Toby Perkins, Labour Party
“Well, I think the first thing to say, and I think it's worth saying this, is that it's not by any means a crazy idea, it's just that the government could run water happens in many countries, and that's why the Labour Party opposed privatisation in the first place, and why I think it was a huge mistake. But in terms of bringing it back into public ownership, it's not true to say it just could be done by some sort of special administration and therefore there wouldn't be a cost. It would cost billions and billions of pounds that would be stuffed into the pockets of those who own the water companies at a time when we've got a massive underspending in our National Health Service, we've got massive infrastructure challenges facing us. The IMF today announced that the government's got a £30 billion a year black hole in its future plans. So to tackle water in that way, in a way that doesn't bring any extra money into the sector, is not in itself a policy for addressing these challenges. It's not a crazy policy to nationalise water, but it is not straight to suggest that this doesn't come at huge public cost. And I agree that that isn't the priority. What is the priority is to firstly strengthen regulation so that we hold the water companies to account both legally and financially in terms of the standards that must be demanded.
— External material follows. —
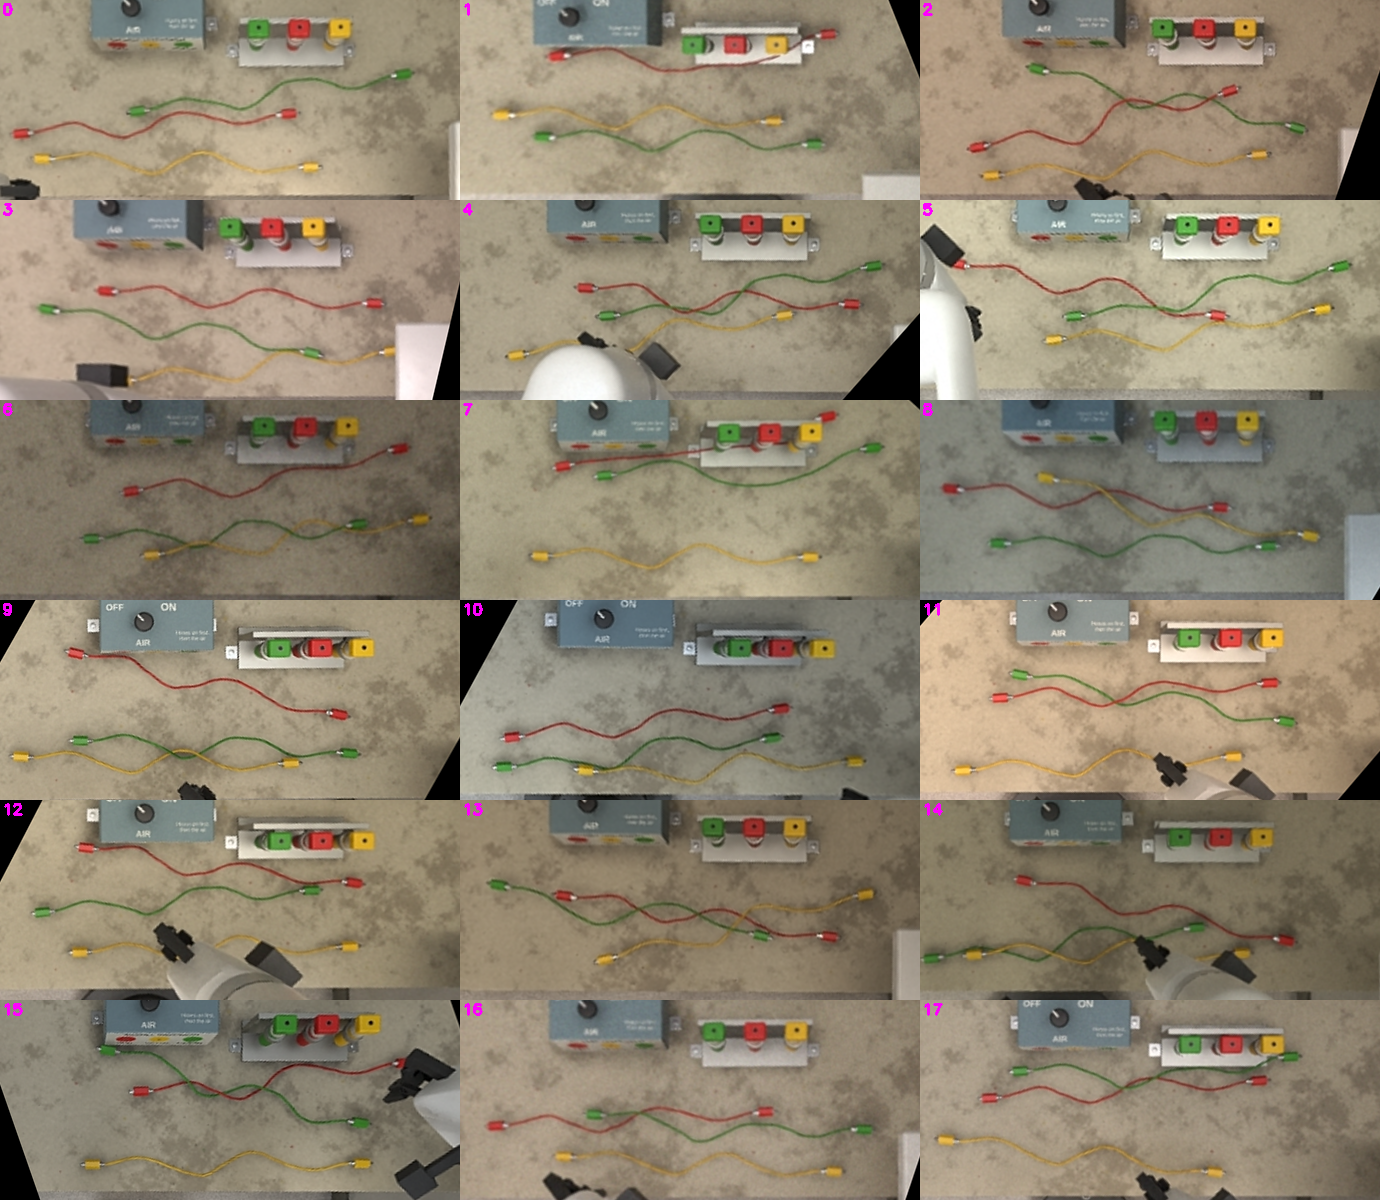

It's to strengthen Ofwat, to make sure that their remit, working alongside the Environment Agency, holds water companies' feet to the fire. It's to ensure that the polluter pays, whether that be the water company or anyone else, whether that be through industry or agriculture. It's also to make sure that the environment and land management scheme, which was a really important, quite brave initiative of the government in theory, actually works to support farmers to reduce the agricultural run-off, which is another part of the whole pollution. And pollution and fundamentally to make sure that we tackle the under-investment in infrastructure that has been in the water industry and that has been in a whole raft of industries over the course particularly of the last 14 years and arguably over a much longer period than that.”
James Wallace, “Toby just to follow on then, do you see any hope that we might from a Labour government or coalition or whatever we're going to see that there might be some sort of expedition or speeding up of for example investment in reservoirs and pressuring water companies to fix the leakage. You mentioned 3 billion litres a day, that is a frightening amount isn't it? Is Labour willing to make commitments like that?”
Toby Perkins, “Yes, we absolutely will be holding the water companies to account far more strongly than has happened so far. PR24 is going to take place, first announcement on that is going by probably the time of the general election, the forward plan for the next five years in terms of that investment will have been put in place. It's important that there is an investment, but it's also important that the water companies are held to account to actually deliver on the scale of investment that is there. But then there's also in terms of the scarcity, the warnings that we've had this week of potentially running out by 2032 are huge. There's a massive need to build more housing and that can only be done with infrastructure alongside that housing in the way that the Labour Party has been talking about. Today we've got a housing crisis in this country and addressing that is going to be fundamental too. So there is going to be a real need for a Labour party to work across the sector with all aspects to make sure we address these issues because fundamentally without the infrastructure in place we'll carry on with the failure we've seen.”